專訪/《聽海湧》吳翰林把新海志遠「活成生命中的一部分」 回首才發覺,8年前願望已實現
吳翰林在《聽海湧》中飾演新海志遠,遭列為壕溝屠殺案被告。新海志遠肩上背著的,不只是步槍,還有戰俘營中人性與軍權的角力、對日籍女友櫻子的牽掛、遭推上絞刑台的絕望,以及三兄弟的分崩離析,情感面極其複雜。但吳翰林幾乎是毫不猶豫接下角色,直言劇本佳、題材新穎,完全沒有任何理由拒絕。
吳翰林從2022年九月開始投入日文學習,2023年年初,再隨著新海兄弟黃冠智、朱宥丞前往日本實地考察。在日本三星期的時間,家教老師每天都到他們宿舍,逐句幫忙修改台詞,有時候怎麼練就是練不好,光三句話都得講一整個晚上;回台後,又火速投入動作訓練,每天活在高壓之下,更多的卻是充實和興奮,享受挑戰。
比起完全未知的日文,吳翰林在表演上反倒覺得清晰許多,劇組準備完善,導演孫介珩讓他感到安全感十足,「最難的他們都扛下來了,我們其實執行起來不會到太困難。」若真要說較難詮釋的部分,他認為是在監獄中得知櫻子嫁給別人時的感情:「你知道那個情緒,跟做不做得到是兩件事,我知道會很心痛,但也很難真的找到一個替代的情緒來演。」
長達2個月的拍攝期,吳翰林把新海志遠,活成了生命中的一部分,恍惚間,連自己都分不清,「哪些是他的,哪些是我的?」而有項特質,是新海志遠獨特的迷人之處:「他是個很有勇氣的人,願意幫助領事太太(連俞涵飾演),如果真到那個情境之下,我不一定能做出這個選擇,還是會分析利弊。阿遠已經不只是善良,而是很勇敢、很浪漫的人。」
只不過《聽海湧》拍完後,吳翰林失業近一年時間,這段期間他靠著接案剪接、當攝影師維持生計。焦慮在心頭盤旋,一部分是作為『被選擇』的演員,常常得面對拒絕和未知:「講白的,我就是沒有作品,沒有真的被大家看見,究竟要不要繼續做演員?這是很務實的考量,演員不是每天都有機會可以實際接觸表演,當然可以練習、可以上課,但真正在做作品的時間其實很少,發生不如預期的狀況,失落感就蠻明顯,但後來覺得,嗯,我心態要調整。」
一部份原因,則是來自家庭因素。
身為家中獨子,吳翰林從小就懂得察言觀色,發現家中經濟條件並不算優渥,「小時候發現爸媽只要講秘密,就會用一種我聽不懂的語言說,我是因為這樣,才學會講台語。」要校外教學,他常常是憋到最後一刻,才硬著頭皮拿出繳費單,小心翼翼地問「能不能去?」
高中讀師大附中時,校園流行直屬學弟妹制,送禮照顧是基本,於是當同學們忙著玩社團,他便忙著擔任社團演出的攝影,一次賺個500、1000元,不造成家裡的負擔的同時,努力成為和大家『一樣』的人。

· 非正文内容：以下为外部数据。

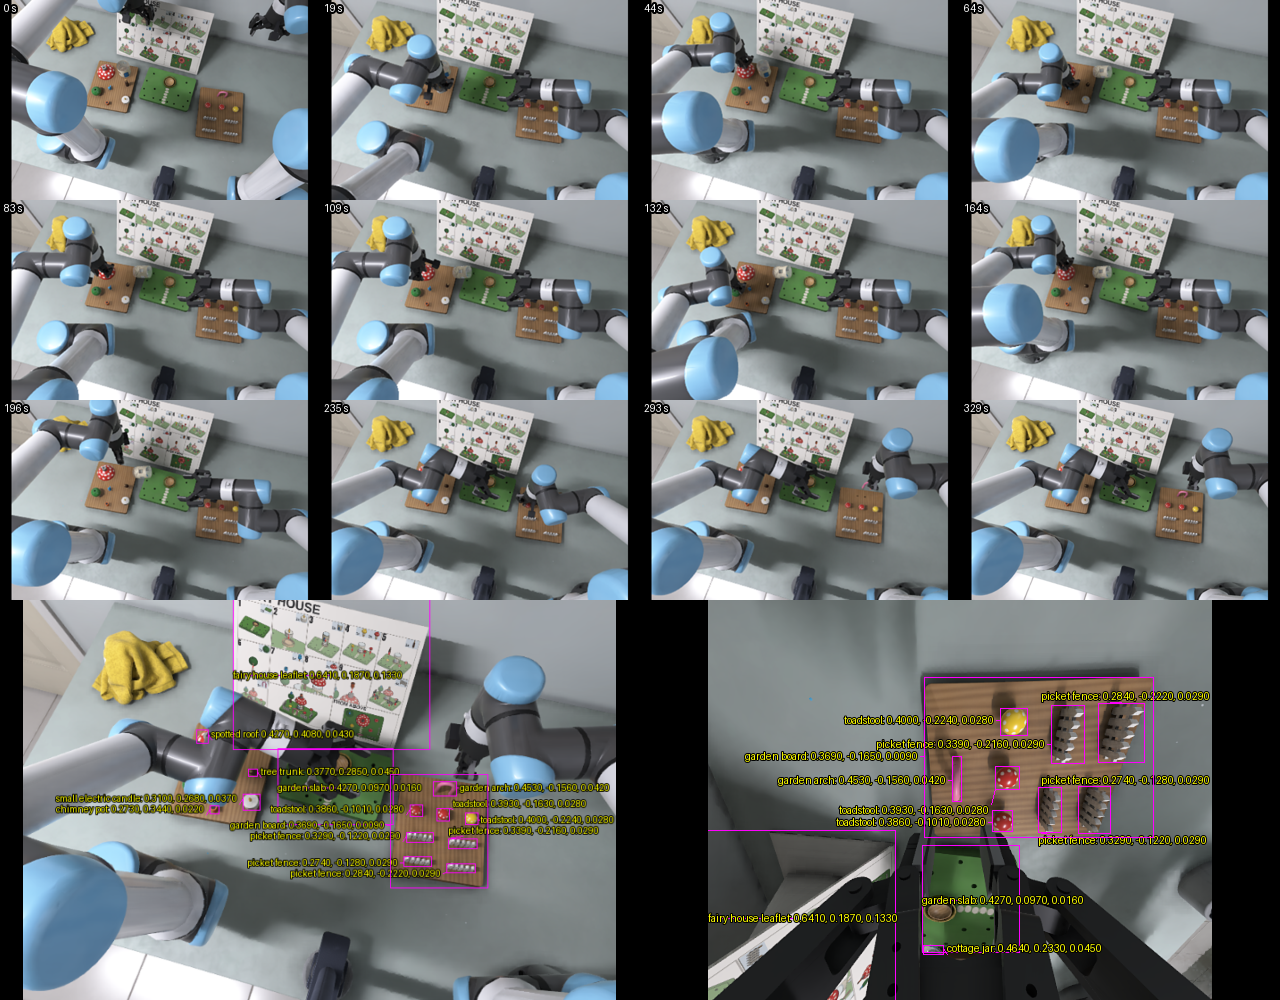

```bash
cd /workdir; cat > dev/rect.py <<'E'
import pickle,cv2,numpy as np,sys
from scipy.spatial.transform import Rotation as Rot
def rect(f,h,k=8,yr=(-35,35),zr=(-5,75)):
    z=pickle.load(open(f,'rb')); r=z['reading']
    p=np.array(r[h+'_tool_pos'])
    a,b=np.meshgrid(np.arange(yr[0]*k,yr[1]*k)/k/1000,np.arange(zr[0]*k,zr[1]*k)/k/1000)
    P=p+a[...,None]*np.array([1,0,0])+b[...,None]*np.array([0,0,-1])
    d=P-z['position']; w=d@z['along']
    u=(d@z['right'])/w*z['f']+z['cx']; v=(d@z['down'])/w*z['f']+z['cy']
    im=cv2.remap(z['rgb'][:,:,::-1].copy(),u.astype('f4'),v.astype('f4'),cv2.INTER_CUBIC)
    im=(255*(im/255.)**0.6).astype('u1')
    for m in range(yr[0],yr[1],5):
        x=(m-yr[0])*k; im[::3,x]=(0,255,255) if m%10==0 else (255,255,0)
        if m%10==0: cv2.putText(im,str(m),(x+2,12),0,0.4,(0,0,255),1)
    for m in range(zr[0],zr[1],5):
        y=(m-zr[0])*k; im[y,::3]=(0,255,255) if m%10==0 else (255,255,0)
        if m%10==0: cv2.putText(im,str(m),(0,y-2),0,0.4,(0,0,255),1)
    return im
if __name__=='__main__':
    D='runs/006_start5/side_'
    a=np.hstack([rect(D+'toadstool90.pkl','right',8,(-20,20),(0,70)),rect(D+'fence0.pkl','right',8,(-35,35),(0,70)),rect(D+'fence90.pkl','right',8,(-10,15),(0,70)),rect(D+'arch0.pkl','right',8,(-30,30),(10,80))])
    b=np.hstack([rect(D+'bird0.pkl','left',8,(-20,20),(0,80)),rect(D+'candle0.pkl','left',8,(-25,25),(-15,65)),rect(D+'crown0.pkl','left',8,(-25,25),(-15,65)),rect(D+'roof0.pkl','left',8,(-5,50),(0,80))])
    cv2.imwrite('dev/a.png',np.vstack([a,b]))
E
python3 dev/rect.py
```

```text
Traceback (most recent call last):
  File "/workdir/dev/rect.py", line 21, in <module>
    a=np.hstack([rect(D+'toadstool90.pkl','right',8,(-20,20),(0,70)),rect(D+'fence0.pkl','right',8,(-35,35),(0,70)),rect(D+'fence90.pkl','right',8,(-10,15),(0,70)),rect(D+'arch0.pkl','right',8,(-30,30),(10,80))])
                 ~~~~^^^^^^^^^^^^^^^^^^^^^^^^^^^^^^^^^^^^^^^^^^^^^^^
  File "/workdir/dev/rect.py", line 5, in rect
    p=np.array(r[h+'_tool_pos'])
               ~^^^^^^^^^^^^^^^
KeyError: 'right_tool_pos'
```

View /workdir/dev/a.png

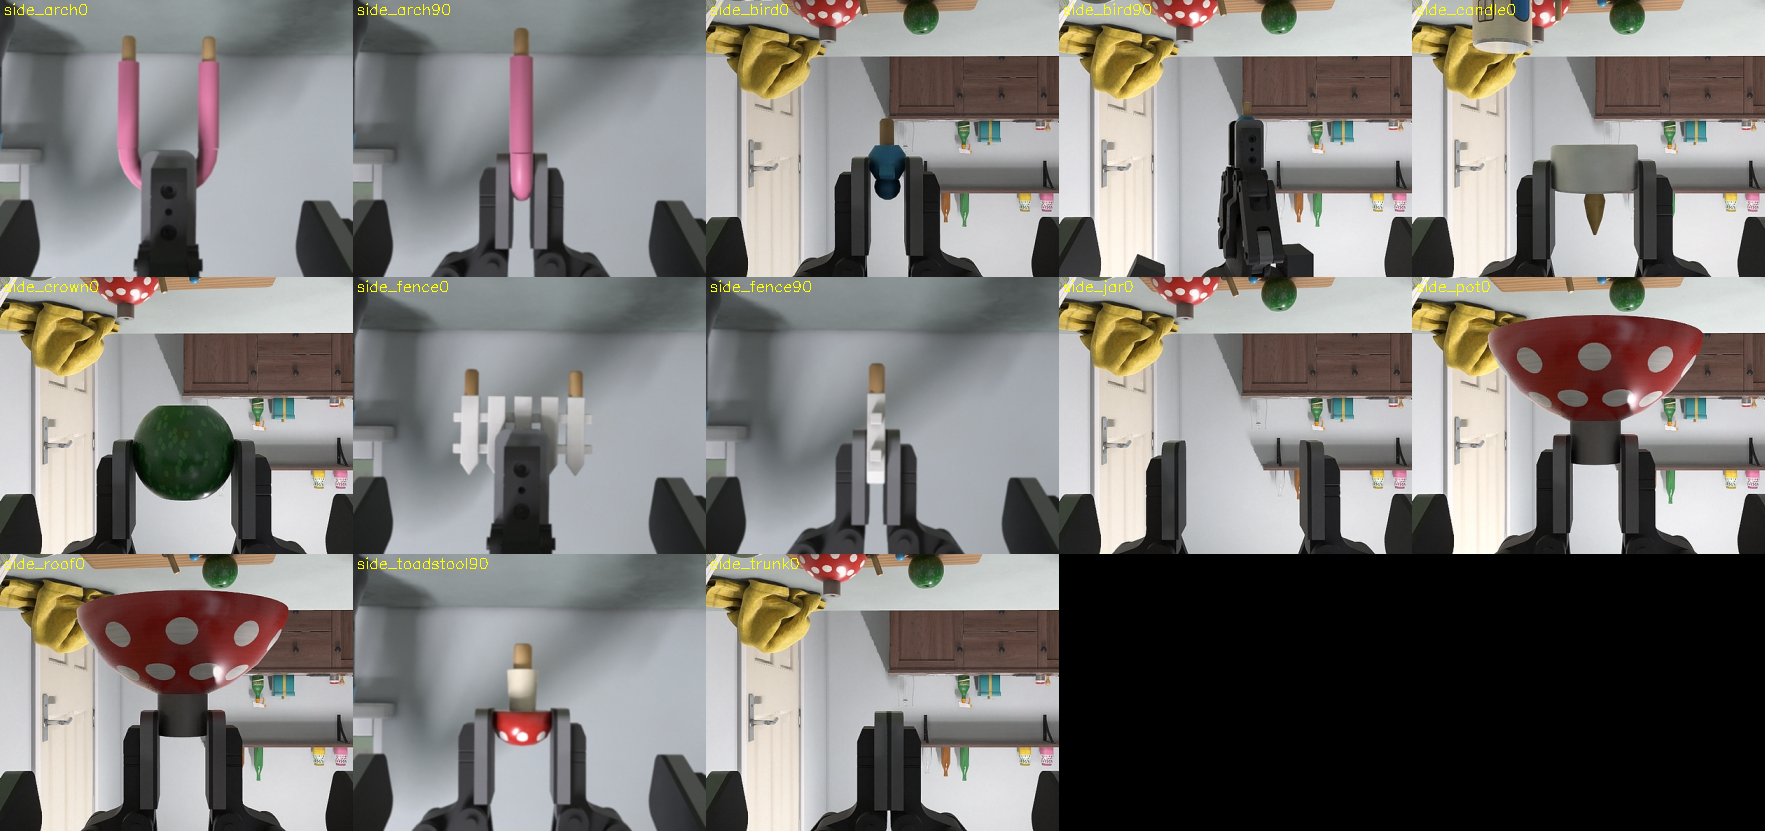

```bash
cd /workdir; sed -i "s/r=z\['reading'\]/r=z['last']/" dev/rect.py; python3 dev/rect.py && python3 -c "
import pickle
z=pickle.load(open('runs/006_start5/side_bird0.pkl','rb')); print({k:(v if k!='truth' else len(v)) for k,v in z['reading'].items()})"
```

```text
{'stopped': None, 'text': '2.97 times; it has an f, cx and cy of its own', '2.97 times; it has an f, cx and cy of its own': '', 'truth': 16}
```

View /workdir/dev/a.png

想當然,做出讀台藝大的決定時,家人很是反對,「考進附中,爸媽會覺得,你大概就是去當警官、律師、法官、醫生這種,結果我跟他們說,我要去拍片。」如今看來,或許父母更多的是擔心,擔心兒子能不能把自己照顧好:「我知道爸媽很辛苦,他們年紀也大了,沒辦法更穩定的給他們更多,自己是有點過意不去、有些慚愧。」
訪問前一日,《聽海湧》剛於國賓鉅院舉辦首映會,映後訪談階段,多少聽出吳翰林語氣中略帶哽咽。想起了什麼?他笑說:「昨天從後面走下來的時候才發現,上次來這廳看片是看《屍速列車》,我想說,哇!這也太大了吧,以後我的片,一定要在這邊放!」時隔8年,埋下的種子已深根發芽,還有昔日夥伴、老師、媽媽到場見證,親友臉上的表情,讓吳翰林心中的灰雲漸漸散去。
拍攝時的記憶,一幕幕在腦中倒轉播放,「做演員不過這幾年,但我已經花了2、3年的時間在這件事上,用盡全力,不管是表演、功課、訓練,這都是我沒有體驗過的。」吳翰林意識到《聽海湧》在心中的份量,試著放寬心,用舒服的步調,繼續學習表演,不預設播出後的反饋,會帶他去往何方。
路曲折蜿蜒,磨平的鞋底是努力的證明,縱使會痛,也要繼續走。